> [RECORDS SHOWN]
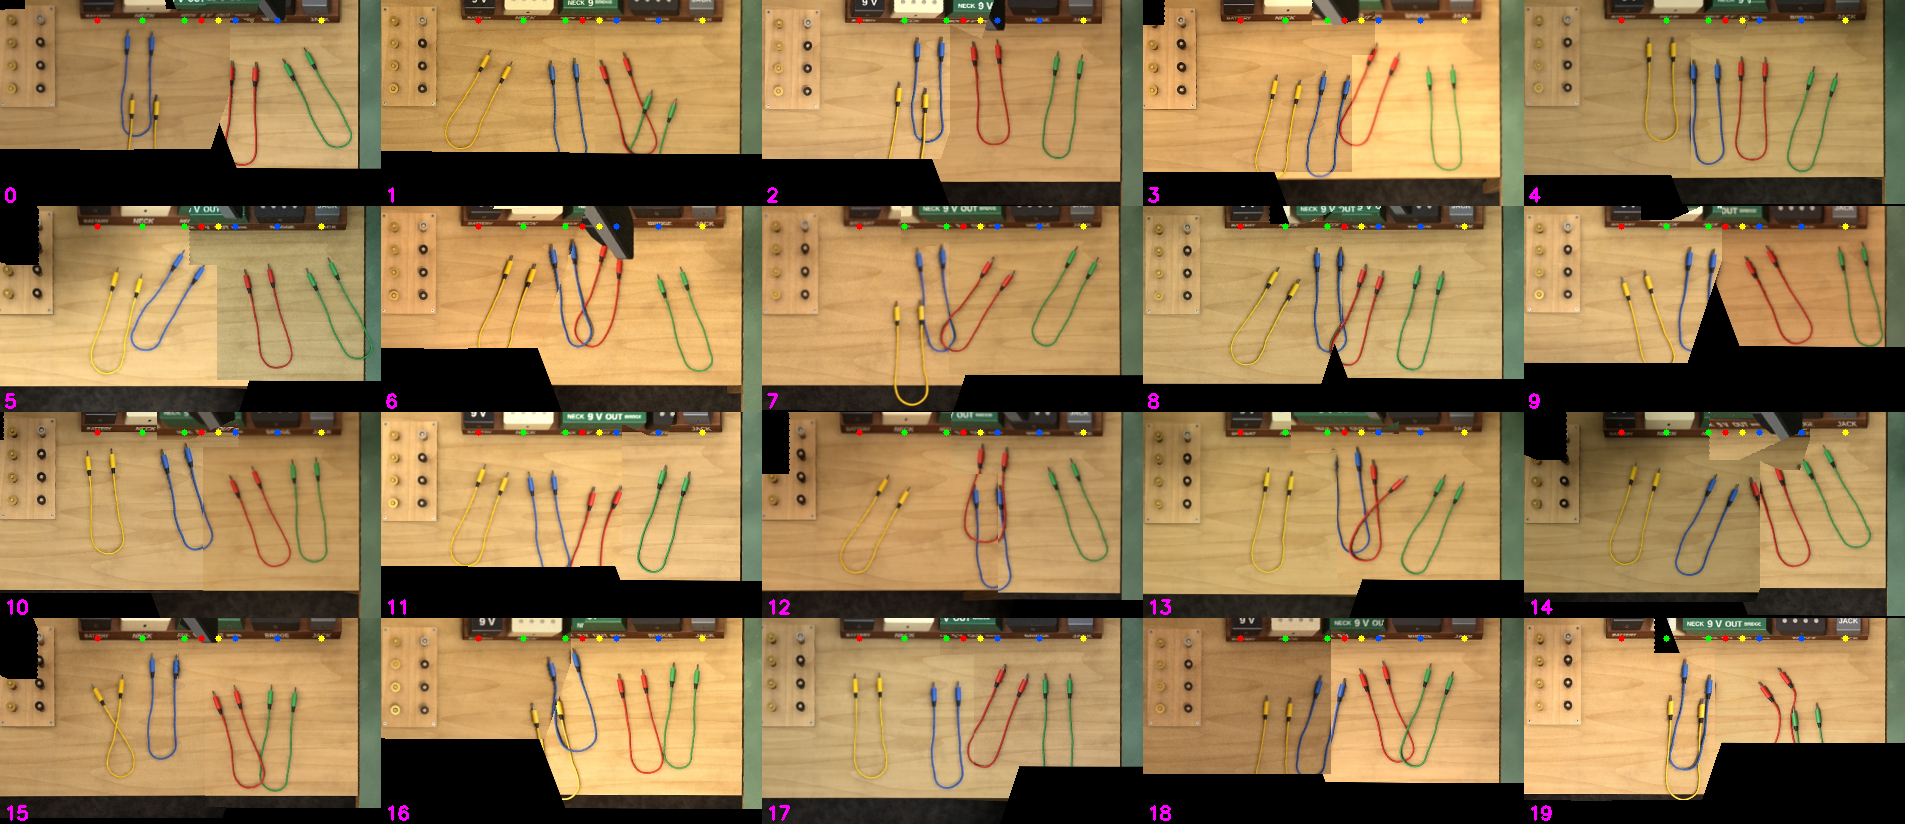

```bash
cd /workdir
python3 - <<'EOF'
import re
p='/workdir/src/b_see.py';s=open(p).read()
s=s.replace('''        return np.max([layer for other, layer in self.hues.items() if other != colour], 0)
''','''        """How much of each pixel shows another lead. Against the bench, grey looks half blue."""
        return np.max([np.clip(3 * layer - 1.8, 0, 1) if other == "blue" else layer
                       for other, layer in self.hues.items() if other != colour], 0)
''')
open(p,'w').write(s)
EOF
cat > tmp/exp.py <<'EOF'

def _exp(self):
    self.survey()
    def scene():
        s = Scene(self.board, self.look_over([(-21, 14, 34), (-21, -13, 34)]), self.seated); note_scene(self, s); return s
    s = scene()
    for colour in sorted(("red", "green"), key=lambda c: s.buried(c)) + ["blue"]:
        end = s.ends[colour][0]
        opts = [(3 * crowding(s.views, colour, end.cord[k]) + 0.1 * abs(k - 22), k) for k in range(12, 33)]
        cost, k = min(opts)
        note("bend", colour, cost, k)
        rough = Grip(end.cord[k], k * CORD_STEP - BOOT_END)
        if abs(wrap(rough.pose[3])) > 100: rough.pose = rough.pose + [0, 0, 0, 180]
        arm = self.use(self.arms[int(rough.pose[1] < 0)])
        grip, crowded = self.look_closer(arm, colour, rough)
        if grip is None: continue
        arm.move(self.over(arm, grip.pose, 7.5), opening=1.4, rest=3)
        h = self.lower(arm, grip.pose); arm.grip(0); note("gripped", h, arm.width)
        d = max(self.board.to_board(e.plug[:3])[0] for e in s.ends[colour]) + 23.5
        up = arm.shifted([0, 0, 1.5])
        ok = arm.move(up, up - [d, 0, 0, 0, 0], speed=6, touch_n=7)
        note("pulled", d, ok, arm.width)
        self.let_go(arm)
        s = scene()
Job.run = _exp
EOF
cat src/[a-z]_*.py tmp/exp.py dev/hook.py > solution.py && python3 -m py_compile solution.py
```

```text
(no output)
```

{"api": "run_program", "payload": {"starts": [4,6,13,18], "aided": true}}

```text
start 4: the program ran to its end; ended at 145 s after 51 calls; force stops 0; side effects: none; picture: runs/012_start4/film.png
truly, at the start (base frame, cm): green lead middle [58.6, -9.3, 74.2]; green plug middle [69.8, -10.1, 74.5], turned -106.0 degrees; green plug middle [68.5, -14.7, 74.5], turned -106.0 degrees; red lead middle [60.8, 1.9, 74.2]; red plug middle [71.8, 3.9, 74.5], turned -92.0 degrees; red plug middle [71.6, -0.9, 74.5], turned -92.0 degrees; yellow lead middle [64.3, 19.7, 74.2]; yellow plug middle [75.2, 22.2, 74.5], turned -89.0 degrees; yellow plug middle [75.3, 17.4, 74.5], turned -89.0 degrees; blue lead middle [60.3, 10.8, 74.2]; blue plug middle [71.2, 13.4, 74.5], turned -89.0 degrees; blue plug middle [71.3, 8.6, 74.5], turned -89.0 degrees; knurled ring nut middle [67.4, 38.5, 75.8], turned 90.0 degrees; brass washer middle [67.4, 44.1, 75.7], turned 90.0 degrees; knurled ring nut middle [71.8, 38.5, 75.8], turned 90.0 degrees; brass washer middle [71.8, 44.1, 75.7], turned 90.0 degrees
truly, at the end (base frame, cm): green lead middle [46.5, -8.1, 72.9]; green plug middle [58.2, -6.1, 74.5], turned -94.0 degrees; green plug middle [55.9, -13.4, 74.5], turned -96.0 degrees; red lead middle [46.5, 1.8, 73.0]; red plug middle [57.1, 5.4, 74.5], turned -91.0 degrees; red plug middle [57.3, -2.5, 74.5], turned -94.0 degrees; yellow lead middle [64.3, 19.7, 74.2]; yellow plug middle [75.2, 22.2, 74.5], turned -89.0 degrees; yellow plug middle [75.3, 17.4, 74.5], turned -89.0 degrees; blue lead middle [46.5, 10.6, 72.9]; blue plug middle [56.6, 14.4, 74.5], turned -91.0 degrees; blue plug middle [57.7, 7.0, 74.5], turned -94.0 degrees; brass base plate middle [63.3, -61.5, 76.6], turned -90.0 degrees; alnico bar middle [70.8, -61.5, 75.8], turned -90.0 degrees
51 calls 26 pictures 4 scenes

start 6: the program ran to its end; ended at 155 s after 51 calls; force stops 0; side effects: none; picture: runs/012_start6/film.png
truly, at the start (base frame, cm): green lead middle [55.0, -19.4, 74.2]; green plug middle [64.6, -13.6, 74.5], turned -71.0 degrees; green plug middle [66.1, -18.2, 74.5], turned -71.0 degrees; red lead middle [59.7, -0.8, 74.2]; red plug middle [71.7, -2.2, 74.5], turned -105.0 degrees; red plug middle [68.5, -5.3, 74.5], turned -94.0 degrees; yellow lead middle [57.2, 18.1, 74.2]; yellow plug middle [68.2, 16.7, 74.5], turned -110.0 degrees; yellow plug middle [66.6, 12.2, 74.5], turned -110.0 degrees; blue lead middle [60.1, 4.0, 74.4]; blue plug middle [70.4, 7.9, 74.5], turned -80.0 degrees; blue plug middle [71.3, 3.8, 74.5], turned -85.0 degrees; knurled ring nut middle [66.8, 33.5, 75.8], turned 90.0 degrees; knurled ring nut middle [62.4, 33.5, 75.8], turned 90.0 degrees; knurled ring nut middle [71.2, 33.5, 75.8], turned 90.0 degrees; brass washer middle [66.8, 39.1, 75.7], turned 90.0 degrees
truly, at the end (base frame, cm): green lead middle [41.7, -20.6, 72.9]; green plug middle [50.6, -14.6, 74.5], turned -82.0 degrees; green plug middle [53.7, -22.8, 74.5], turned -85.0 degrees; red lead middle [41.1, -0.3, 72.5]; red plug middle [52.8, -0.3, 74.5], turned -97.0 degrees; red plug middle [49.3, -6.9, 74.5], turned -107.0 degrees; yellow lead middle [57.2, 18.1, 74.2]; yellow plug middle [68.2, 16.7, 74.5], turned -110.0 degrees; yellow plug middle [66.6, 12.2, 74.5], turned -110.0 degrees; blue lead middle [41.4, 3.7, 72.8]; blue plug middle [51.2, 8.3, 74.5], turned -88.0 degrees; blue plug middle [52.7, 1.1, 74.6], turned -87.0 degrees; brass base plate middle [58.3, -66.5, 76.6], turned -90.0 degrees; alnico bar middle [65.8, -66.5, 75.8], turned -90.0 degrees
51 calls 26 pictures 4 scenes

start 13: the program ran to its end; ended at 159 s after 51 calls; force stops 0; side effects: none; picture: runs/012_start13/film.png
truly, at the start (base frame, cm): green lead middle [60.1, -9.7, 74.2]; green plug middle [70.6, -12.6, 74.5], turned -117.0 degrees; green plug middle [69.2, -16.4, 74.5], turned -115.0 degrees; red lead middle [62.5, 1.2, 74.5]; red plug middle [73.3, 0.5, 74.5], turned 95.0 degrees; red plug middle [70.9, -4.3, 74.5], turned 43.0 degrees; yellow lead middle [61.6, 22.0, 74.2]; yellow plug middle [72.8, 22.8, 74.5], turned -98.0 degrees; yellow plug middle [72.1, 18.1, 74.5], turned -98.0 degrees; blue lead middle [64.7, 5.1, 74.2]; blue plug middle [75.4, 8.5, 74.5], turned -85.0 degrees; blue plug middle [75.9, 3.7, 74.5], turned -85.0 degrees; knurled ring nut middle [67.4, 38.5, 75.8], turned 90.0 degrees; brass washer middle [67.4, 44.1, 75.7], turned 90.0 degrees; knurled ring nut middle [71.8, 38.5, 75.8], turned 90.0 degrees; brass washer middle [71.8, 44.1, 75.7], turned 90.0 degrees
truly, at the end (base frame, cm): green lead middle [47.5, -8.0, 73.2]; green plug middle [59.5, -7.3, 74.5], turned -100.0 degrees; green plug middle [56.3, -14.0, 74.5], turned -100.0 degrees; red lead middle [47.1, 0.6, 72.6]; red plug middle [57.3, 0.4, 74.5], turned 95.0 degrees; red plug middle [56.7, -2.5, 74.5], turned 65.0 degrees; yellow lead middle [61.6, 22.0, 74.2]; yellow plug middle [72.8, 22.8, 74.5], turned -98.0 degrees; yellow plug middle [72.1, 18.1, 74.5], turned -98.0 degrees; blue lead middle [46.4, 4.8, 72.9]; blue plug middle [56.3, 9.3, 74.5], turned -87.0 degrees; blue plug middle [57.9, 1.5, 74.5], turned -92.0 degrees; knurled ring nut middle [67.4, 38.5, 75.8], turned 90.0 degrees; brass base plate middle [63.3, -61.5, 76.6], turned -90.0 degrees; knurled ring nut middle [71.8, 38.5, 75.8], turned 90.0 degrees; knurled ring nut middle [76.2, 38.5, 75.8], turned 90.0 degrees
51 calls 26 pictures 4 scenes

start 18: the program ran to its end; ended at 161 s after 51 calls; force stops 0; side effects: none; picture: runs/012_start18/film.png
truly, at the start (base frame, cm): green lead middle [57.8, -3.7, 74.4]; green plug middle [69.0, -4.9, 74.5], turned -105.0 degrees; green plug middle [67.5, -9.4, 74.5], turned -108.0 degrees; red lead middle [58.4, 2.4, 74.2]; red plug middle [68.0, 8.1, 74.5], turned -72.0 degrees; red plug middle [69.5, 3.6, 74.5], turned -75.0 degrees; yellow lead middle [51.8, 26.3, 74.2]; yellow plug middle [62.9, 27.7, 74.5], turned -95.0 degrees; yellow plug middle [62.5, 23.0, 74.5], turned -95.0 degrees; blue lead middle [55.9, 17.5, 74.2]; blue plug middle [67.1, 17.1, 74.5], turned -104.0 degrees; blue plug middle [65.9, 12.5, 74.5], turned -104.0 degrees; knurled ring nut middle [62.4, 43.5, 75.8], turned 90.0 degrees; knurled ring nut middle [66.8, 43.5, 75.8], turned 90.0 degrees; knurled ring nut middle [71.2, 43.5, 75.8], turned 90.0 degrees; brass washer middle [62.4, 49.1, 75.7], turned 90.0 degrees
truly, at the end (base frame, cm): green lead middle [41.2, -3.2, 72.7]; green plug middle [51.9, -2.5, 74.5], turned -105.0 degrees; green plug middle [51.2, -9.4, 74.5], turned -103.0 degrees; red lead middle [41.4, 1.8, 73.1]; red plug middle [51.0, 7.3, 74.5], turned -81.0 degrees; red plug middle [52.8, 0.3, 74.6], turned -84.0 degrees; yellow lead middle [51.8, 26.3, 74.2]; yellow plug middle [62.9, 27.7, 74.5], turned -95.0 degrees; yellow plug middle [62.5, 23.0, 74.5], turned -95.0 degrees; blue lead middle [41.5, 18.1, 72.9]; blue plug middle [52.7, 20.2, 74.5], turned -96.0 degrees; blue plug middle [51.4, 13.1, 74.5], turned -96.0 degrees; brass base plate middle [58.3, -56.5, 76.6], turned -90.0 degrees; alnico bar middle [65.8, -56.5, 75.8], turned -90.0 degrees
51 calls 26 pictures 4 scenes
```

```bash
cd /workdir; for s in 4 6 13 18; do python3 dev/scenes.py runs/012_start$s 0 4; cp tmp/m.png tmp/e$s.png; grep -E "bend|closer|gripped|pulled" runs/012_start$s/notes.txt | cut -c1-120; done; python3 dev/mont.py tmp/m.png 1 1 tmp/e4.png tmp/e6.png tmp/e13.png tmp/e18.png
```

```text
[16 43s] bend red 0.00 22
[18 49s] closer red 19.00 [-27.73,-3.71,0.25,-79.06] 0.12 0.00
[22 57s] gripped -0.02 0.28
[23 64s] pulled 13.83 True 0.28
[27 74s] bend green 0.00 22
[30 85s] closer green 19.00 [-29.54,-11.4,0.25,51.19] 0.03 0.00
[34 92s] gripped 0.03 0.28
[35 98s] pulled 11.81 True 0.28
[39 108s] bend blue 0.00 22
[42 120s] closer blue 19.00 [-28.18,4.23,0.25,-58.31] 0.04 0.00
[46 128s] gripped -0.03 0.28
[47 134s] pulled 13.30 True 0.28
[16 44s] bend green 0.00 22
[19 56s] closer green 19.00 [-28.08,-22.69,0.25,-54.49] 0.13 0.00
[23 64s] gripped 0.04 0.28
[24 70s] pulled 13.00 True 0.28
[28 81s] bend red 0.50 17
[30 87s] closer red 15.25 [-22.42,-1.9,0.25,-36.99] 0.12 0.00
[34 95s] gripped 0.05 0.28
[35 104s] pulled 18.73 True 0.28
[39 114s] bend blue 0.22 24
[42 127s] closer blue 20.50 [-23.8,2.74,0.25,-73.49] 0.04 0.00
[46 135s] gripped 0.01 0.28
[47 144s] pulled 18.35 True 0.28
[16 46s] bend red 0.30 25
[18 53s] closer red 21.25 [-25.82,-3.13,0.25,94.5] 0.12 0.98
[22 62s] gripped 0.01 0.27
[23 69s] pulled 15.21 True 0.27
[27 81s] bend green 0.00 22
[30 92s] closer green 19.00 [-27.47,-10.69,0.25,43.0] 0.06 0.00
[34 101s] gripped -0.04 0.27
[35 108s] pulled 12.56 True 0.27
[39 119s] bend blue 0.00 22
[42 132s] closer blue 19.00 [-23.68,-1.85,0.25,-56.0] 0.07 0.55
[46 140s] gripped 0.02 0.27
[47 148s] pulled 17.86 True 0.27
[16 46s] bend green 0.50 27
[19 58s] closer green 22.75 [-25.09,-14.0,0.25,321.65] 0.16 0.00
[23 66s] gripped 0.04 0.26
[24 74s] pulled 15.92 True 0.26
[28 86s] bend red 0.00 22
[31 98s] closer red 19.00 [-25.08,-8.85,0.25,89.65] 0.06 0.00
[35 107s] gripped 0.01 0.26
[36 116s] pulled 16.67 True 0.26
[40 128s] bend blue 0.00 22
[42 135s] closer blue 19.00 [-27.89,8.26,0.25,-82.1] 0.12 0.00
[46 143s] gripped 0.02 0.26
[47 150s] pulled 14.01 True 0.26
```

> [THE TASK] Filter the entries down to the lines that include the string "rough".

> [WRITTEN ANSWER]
        rough = Grip(end.cord[k], k * CORD_STEP - BOOT_END)
        if abs(wrap(rough.pose[3])) > 100: rough.pose = rough.pose + [0, 0, 0, 180]
        arm = self.use(self.arms[int(rough.pose[1] < 0)])
        grip, crowded = self.look_closer(arm, colour, rough)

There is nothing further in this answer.